Last summer, Comedy Central asked a thirtysomething New Yorker named Peter Gwinn to audition for a staff writing job on a new show titled The Colbert Report. In one audition piece, Gwinn argued that America should put Lance Armstrong out to stud like a retired racehorse and thus breed a new generation of champion cyclers.
Across the country, a thirty-something Los Angeles resident named Laura Krafft submitted an audition piece on the London bombings. Among other things, Krafft offered tips on how to avoid being mistaken for a terrorist (one suggestion: take along a posse of women in bikinis). "Unfortunately there's no shortage of material to write about these days," says Krafft.

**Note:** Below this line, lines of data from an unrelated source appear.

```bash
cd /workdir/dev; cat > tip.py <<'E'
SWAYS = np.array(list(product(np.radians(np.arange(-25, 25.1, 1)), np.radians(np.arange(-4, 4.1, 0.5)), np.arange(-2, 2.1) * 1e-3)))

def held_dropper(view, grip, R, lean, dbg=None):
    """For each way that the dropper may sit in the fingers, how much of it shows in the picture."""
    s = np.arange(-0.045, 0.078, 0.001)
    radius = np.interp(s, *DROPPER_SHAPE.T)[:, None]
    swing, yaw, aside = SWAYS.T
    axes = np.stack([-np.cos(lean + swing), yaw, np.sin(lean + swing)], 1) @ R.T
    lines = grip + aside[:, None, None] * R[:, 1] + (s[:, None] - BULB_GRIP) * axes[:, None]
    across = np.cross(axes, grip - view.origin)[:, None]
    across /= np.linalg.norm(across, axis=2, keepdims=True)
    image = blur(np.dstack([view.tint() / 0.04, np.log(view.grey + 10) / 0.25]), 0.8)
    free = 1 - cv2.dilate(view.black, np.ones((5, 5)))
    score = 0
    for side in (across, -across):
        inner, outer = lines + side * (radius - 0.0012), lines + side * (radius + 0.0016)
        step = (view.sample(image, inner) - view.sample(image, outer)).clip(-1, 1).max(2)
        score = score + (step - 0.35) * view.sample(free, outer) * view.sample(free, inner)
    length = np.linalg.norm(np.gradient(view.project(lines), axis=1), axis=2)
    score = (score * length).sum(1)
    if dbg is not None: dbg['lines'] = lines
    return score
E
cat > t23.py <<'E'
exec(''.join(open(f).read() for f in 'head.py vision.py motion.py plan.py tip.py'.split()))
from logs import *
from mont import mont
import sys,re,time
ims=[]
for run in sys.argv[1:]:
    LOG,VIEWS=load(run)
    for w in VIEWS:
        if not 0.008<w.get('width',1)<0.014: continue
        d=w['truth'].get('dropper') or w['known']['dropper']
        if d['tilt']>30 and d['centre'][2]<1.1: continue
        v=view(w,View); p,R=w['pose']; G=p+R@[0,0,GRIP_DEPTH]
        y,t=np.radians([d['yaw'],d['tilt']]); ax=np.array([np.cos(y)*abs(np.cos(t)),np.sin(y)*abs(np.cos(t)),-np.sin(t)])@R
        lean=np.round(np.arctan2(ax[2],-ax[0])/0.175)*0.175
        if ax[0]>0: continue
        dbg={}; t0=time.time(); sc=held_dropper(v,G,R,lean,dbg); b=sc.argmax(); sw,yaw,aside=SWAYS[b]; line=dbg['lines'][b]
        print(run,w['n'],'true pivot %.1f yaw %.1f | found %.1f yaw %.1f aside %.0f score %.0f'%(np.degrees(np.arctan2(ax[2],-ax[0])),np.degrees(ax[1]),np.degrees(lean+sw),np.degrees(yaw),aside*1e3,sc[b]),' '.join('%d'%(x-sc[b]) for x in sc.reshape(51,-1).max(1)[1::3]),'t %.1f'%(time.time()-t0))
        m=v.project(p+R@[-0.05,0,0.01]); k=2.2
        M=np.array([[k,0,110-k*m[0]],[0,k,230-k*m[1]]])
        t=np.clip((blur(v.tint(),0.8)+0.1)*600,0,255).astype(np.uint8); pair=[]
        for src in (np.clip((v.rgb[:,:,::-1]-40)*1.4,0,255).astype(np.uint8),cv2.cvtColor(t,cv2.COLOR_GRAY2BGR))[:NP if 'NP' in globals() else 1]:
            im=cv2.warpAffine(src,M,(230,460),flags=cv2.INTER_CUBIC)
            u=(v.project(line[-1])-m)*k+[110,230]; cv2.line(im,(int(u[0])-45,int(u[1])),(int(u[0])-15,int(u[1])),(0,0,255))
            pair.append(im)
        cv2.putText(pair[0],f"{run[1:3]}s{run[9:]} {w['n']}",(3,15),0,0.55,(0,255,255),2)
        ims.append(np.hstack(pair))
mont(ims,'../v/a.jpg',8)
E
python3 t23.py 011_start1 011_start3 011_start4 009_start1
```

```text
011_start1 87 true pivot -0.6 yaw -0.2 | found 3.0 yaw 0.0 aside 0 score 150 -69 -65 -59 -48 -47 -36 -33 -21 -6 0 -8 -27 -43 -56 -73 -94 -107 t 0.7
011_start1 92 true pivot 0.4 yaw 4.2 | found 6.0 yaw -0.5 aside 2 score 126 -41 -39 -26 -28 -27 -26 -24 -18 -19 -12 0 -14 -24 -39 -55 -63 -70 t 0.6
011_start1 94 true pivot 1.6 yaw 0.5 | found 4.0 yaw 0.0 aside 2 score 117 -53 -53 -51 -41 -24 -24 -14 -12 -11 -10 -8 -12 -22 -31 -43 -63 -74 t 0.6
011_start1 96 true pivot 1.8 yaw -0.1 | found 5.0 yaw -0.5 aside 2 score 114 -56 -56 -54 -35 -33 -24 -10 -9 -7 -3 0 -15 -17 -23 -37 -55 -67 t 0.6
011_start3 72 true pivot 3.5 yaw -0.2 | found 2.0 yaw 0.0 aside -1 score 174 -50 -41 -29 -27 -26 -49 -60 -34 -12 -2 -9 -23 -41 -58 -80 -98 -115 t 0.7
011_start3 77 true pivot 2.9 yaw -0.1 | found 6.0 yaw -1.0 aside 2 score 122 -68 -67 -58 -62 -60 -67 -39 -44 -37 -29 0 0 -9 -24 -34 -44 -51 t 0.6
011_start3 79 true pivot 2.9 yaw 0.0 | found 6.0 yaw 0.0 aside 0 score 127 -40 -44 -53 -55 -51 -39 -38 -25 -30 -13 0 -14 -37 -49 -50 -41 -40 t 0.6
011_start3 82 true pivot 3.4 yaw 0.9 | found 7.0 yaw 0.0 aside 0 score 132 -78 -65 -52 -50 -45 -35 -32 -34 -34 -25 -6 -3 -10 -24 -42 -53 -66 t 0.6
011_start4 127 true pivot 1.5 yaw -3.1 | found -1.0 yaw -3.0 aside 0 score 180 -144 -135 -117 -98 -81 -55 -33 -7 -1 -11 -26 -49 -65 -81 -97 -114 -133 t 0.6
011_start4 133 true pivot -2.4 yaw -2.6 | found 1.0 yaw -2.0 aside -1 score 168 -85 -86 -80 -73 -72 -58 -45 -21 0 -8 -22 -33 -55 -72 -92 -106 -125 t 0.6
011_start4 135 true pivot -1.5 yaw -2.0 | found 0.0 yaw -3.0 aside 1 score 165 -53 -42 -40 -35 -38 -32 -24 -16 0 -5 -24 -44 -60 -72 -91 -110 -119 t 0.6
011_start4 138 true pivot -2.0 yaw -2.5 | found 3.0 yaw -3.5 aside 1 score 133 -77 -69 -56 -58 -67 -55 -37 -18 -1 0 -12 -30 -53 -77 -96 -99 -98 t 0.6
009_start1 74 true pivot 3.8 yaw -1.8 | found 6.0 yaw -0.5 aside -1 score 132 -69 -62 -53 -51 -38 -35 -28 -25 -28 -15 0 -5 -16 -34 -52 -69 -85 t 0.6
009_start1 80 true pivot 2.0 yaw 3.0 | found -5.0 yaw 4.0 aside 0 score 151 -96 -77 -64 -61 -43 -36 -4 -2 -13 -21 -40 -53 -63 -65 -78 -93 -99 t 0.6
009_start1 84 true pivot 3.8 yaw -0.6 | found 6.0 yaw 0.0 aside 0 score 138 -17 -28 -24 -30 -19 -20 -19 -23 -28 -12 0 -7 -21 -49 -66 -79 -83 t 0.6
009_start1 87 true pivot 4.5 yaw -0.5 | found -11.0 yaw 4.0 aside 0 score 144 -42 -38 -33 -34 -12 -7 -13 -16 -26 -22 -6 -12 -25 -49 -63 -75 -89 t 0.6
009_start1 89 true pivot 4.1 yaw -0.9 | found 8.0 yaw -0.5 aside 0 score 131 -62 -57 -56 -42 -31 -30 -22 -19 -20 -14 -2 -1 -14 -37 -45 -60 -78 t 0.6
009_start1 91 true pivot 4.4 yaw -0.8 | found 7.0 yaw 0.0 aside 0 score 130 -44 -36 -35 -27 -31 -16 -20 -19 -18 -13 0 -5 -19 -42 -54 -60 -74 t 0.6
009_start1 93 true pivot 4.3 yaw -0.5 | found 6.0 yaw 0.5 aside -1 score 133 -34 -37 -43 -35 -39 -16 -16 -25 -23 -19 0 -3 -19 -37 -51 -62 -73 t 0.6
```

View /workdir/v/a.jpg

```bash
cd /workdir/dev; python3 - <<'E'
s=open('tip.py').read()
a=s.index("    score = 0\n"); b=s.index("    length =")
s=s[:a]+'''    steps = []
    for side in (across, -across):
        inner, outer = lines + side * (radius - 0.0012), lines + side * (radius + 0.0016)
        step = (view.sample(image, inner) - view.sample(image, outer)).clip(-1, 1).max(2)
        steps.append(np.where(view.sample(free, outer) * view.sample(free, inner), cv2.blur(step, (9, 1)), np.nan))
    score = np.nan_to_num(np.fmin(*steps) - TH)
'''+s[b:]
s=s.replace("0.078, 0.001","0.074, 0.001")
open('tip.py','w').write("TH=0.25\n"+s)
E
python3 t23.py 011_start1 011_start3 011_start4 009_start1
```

Krafft and Gwinn had crossed paths before, but not, strangely enough, at Evanston Township High School, where they missed each other by one year. They met in 1993 through I.O. (formerly called Improv-Olympic); two years later, as part of a trio of Chicago improv artists, they put on a tiny basement show in Lake View-Glitterball-that earned rave reviews, then faded from memory. "We joke about how, apparently, the hotbed of future TV talent was the Cafe Voltaire basement," says Gwinn.
After concluding that it was virtually impossible to break into television while living in Chicago, the two departed to opposite coasts. They reunited last year behind the curtain at The Colbert Report, hired as writers on a new show starring Stephen Colbert, who made his name on The Daily Show with Jon Stewart.
The Colbert Report owes a lot of its funny business to Chicago. Six of the show's 12 writers have ties to one of Chicago's two major improv institutions, Second City and I.O., including Colbert himself, who performed at Second City from 1992 to 1994 after graduating from North-western in 1987. Head writer Allison Silverman is a former ImprovOlympian; besides Gwinn and Krafft, writers Michael Brumm and Tom Purcell also studied here. "There's a whole Chicago writing and performing mafia in New York now," says Krafft.
Gwinn and Krafft share strikingly similar backgrounds. After stints in advertising (Gwinn on Coors beer projects and Krafft on an Aldi's supermarket account), each landed on Chicago's improv comedy scene in the early 1990s-Krafft with Second City's touring company and ImprovOlympic; Gwinn with the acclaimed improv troupe Baby Wants Candy. Soon after their Glitterball venture ended, Krafft lit out for the West Coast; Gwinn eventually headed to New York City. Even after getting the call from Comedy Central in New York, Krafft kept her apartment in Los Angeles, figuring the show might not last beyond its initial three-month trial. Little did she know that The Colbert Report would become a major hit, largely because of the star's satiric spoof of cable anchors like the Fox News Channel's Bill O'Reilly. "Stephen has a dark, sharp-edged sensibility," says Krafft. "But it's palatable because of his all-American looks. I'm not sure it would work if he looked threatening."
Each night since the show began airing in October, Colbert has been choosing-or inventing-a word to explore and exploit, most famously, "truthiness." Ask him to come up with one word apiece to describe Gwinn and Krafft, and he replies, "‘Droll' and ‘wry'"-then adds that he can't remember which is which.